Observa esta foto en blanco y negro. Es de la boda de doña Isabel Alfonsa de Borbón y Borbón con el conde Jan Zamoyski. Se hizo en el Palacio Real de Madrid, en 1928. Repite 1928, 1928, 1928…, hasta que la fecha deje de ser un mero dato y evoque un tiempo ya lejano, de hace casi un siglo. Es la fecha que aparece al pie de la foto en el libro donde la he encontrado, y pienso que debe de ser un error, pues la boda se celebró en abril de 1929, según google. Me parece extraño que se reúnan y posen con tanta antelación, aunque quién sabe, desconozco las costumbres y protocolos de la realeza.
En la foto, además de a los novios, que están sentados ocupando el centro de la primera fila, puedes ver a algunos de los asistentes a la boda; supongo que todos o en su mayoría son miembros de los ramificados árboles genealógicos del novio y de la novia. Y ahí se va a quedar, en un suponer, ya que por el momento no tengo ningún interés en averiguar la identidad de cada uno de ellos, como tampoco lo tengo por resolver el misterio de esas fechas discordantes, de la foto y de la boda.

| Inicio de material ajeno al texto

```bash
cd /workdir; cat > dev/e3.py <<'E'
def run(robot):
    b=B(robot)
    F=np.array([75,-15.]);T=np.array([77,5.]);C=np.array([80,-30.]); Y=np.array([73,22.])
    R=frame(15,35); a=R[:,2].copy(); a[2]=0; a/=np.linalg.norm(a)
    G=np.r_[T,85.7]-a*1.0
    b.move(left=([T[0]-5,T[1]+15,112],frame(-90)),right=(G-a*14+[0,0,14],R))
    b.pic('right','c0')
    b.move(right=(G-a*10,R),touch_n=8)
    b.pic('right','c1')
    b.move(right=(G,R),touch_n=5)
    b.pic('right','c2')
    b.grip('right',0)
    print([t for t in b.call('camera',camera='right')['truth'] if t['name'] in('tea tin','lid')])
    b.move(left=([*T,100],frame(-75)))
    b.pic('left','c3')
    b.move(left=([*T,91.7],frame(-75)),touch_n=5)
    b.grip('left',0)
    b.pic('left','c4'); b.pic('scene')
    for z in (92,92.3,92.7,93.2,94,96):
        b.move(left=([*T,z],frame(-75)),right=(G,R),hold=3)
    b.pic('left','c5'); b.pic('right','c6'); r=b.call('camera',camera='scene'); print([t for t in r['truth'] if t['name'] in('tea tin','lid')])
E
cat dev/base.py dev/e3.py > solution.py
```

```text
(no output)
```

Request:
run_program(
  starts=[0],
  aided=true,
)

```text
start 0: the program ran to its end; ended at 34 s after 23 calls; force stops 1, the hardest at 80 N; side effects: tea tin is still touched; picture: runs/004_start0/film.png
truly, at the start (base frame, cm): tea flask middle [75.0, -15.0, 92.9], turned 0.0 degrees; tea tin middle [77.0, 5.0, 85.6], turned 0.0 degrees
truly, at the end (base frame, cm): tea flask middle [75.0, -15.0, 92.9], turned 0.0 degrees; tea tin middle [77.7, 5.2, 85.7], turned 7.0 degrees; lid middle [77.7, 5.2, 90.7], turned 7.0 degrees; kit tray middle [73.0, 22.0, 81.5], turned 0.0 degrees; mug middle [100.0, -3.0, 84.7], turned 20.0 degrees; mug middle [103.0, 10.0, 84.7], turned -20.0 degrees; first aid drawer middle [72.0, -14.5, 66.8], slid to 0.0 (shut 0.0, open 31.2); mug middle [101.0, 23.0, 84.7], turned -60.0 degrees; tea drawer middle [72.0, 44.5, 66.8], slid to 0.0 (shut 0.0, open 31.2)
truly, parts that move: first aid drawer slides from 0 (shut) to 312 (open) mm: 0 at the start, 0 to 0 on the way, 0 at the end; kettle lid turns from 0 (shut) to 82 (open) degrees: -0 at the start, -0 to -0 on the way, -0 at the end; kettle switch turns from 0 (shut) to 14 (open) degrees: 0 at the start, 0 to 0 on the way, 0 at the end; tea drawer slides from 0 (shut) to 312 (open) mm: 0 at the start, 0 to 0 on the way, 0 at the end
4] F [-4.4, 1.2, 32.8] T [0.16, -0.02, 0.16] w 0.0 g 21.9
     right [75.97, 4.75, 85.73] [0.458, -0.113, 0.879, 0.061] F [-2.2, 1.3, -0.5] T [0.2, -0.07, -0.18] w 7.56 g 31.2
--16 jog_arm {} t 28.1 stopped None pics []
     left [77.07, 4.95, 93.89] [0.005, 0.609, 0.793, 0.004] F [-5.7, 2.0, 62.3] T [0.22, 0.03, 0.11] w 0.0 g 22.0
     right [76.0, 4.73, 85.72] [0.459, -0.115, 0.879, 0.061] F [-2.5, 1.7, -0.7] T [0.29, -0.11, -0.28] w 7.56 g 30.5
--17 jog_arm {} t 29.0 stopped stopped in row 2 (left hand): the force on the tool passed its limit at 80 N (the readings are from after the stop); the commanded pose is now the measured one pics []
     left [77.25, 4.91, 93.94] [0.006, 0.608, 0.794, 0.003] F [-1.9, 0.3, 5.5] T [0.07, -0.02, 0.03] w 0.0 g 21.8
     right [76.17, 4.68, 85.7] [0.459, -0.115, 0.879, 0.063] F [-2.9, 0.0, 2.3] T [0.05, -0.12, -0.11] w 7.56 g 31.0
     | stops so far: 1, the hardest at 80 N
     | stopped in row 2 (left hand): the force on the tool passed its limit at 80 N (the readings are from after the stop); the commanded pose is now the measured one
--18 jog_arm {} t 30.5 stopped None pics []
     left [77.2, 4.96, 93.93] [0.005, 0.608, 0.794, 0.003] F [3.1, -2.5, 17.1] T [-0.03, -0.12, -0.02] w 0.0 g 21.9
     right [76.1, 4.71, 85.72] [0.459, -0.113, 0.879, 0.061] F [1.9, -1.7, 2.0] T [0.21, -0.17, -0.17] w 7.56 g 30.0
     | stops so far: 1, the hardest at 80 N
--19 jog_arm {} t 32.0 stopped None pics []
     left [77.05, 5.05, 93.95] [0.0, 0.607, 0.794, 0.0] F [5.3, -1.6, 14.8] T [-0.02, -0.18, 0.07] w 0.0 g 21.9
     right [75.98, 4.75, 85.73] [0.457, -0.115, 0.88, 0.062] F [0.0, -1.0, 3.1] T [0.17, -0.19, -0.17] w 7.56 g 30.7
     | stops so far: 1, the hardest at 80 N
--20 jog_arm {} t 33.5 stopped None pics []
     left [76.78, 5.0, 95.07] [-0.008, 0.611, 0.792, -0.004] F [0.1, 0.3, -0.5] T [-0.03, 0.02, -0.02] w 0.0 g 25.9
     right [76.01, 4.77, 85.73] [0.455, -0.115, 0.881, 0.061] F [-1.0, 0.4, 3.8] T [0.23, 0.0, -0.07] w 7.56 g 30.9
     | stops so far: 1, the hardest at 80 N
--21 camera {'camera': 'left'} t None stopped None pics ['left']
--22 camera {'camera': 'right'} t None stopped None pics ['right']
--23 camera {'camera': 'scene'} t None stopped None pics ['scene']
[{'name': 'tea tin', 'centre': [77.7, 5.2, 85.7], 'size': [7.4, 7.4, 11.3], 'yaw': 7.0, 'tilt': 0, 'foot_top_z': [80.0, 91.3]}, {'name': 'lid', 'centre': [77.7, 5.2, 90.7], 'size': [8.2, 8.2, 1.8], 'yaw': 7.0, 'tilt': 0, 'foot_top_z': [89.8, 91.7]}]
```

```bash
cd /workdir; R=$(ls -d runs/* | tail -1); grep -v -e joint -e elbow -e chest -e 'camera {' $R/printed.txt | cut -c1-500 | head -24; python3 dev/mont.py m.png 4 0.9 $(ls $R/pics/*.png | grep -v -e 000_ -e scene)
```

La tonalidad que predomina en la fotografía es la del blanco de los vaporosos vestidos de las mujeres, en mayor número, todas con velo y diadema. En el suelo, a los pies de la novia, llama la atención el extremo de su vestido de cola, como si fuera la piel de un extraño animal que yace despojado de sus entrañas. Los varones visten de oscuro, algunos con uniforme militar de gala, adornados de medallas y entorchados, otros con frac y chaleco blanco. A excepción de los que ocupan lugares protocolarios, como el rey Alfonso XIII (el padrino) y el novio, que flanquean a la novia, el resto está situado en los laterales, o al fondo por detrás de las mujeres, asomando las cabezas, seguro que también aupados en una provisional tarima.
Es esta una foto convencional, la foto que esperaríamos encontrar en un álbum oficial que diera fe del acontecimiento. Tan formal que si solo nos fijáramos en sus semblantes, lo mismo serviría para documentar una boda que un funeral. Todos mantienen la gravedad que cabe esperar de tan conspicuos invitados, y que los aleja de lo popular. Aquí nadie se ríe con descaro ni exhibe gestos vulgares, y no imaginamos al fotógrafo gritándoles el coloquial “patata” para sacarles una sonrisa, ¡qué menos que una sonrisa!, ¡es una boda! No, nada de eso. Es el rictus de lo solemne lo que aquí impera, sobre el fondo de un tapiz de incierta decoración.
Pero esta foto que acabas de ver está trucada, no es la foto auténtica, la que se muestra en el libro “Memoria de Madrid”, del fotógrafo Alfonso (Alfonso Sánchez García), y que yo he manipulado recortándola para modificar su encuadre y así poder escribir estas líneas. En la foto de Alfonso, el encuadre es de mayor amplitud, para que podamos ver el espacio que se abre por encima del tapiz, un tapiz de perfil desigual, un tanto chapucero, y que hace de frontera entre la estampa de los ilustres invitados a la REAL boda y el territorio en penumbra que hay detrás, de techo abovedado al que no le vemos el fin, y por el que asoma, a la izquierda, una larga escalera de mano. Y entonces ya no es la foto convencional, plana, que acabas de ver, sino una sugerente fotografía que nos sitúa también al otro lado, entre bastidores, advirtiéndonos de lo que tiene de tramoya, y esas celebridades que posan con la máscara de la solemnidad parecen ahora, con esta perspectiva —la que sabiamente eligió el fotógrafo—, personajes del teatrillo del mundo, teatrillo del que todos formamos parte.